Crónica de Pedro Ivo Carvalho: Quando a praia nos diz “estás velho”

Aos 20 anos, tudo parecia possível. Éramos invencíveis e o corpo pedia sempre mais. Agora só queremos aguentar aquelas horas com dignidade.

São as pequenas coisas que nos ajudam a perceber que já não exalamos o fulgor dos 20 anos. Nesse tempo, em que a água do mar podia ter uma temperatura próxima da do Ártico, nada era capaz de deter a corrida imparável entre a toalha seca e uma onda gelada. Não olhávamos para a cor da bandeira, não nos certificávamos da presença de um nadador-salvador corpulento, mergulhávamos como calhasse, onde calhasse, com um espalhafato cénico próximo de um pastor alemão quando descobre que é capaz de encharcar uma pequena multidão sempre que sacode o pêlo. Ficávamos eternidades no banho, não eram precisas boias, colchões ou barquinhos de encher. Nadávamos, molhávamos quem podíamos, trocávamos umas risadas. O tempo esvaía-se sorrateiro. Éramos capazes de nos estendermos durante horas na areal, ora jogando às cartas, ora lendo um livro, ora fazendo apenas o que fazíamos melhor: rindo dos nossos disparates. Havendo calor, mergulho. Vezes e vezes sem conta.

Havia, nessa simplicidade desarmante, uma relação direta com a nossa disponibilidade física. Semanas seguidas nisto, a pele mudando de cor, as viagens, em vez de cansarem, retemperavam. Agora não. Mal entramos no mar, sentimos os arrepios da água salgada a percorrer-nos o corpo, viajando do cachaço até à planta dos pés. Até aos joelhos ainda vá, mas depois, quando aquele cobertor gelado nos envolve, encolhemos como carpas. E então pensamos, naquele espasmo de tempo em que o nosso sangue gela, que a redenção ainda é possível. Mesmo ficando só cinco minutos na água, tentamos encher o peito e encolher a barriga no momento em que nos dirigimos para a toalha. Imaginando que, em fundo, ecoa a banda sonora do Marés Vivas e que todos veem em nós o saudoso Mitch Buchannon.

Para quem aprecia um bom livro no areal, a missão é ainda mais dolorosa. No ano passado, fui vergastado pelos meus filhos no momento em que decidi comprar uma cadeira de praia. Escreveram-me o epitáfio. Estava acabado, podia despedir-me da família. Na verdade, eles não sabem do que falam. A partir de determinada idade, já não se consegue ler de barriga para o ar e muito menos de barriga para baixo.

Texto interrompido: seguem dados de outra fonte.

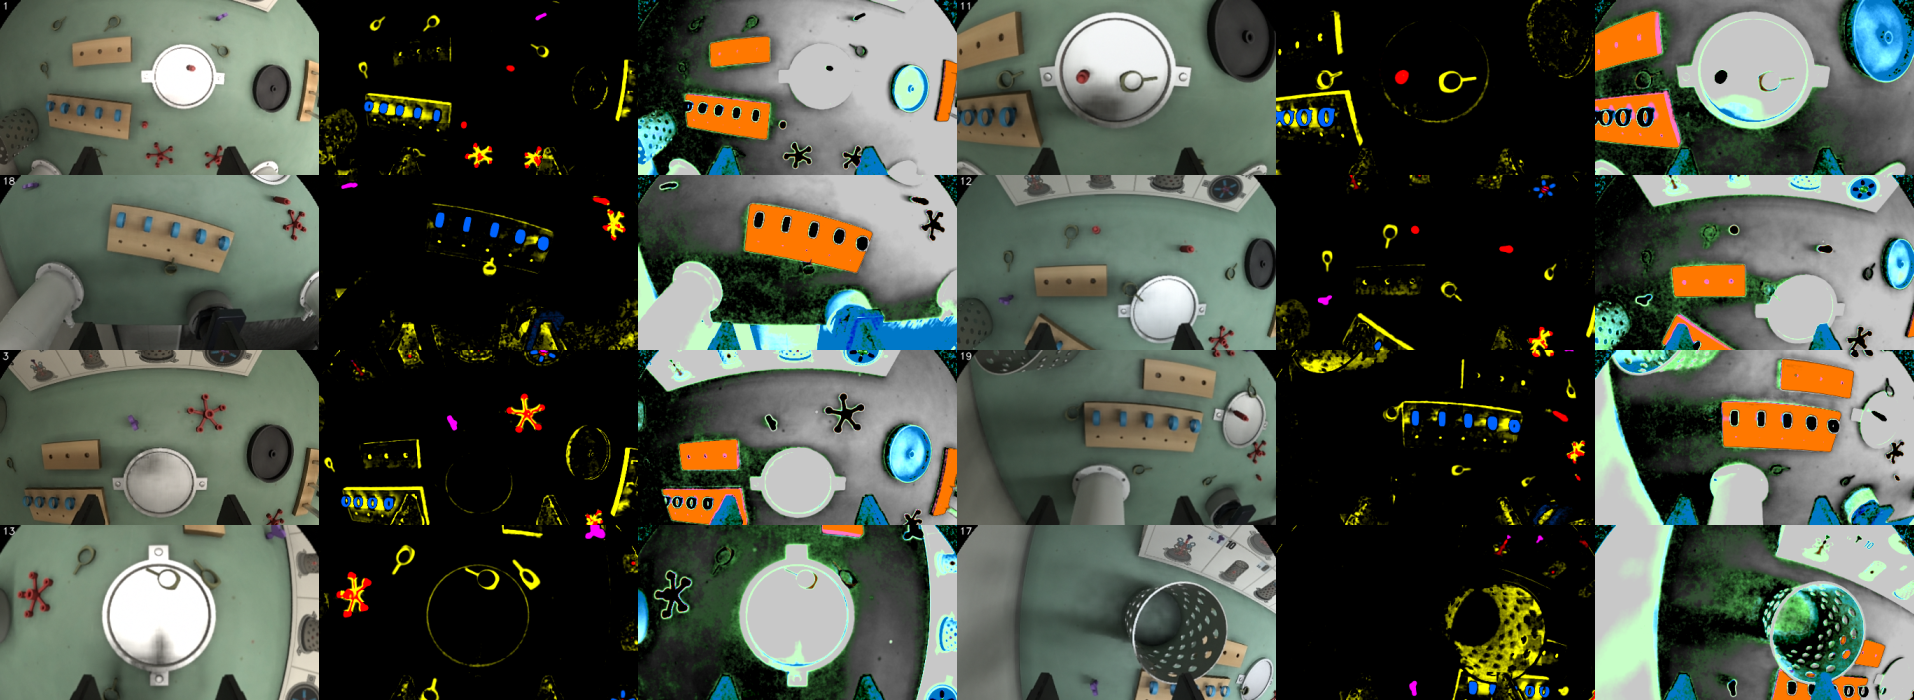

Podendo ser um grito de alerta de que estamos mais para lá do que para cá, a cadeira de praia é uma tremenda conquista pessoal. E um sinal inequívoco de que estamos a envelhecer com dignidade. Ainda assim, sosseguei os miúdos: “Quando me virem a fazer palavras cruzadas debaixo do guarda-sol e a ouvir rádio no telemóvel, aí sim, têm razões para ficar preocupados”.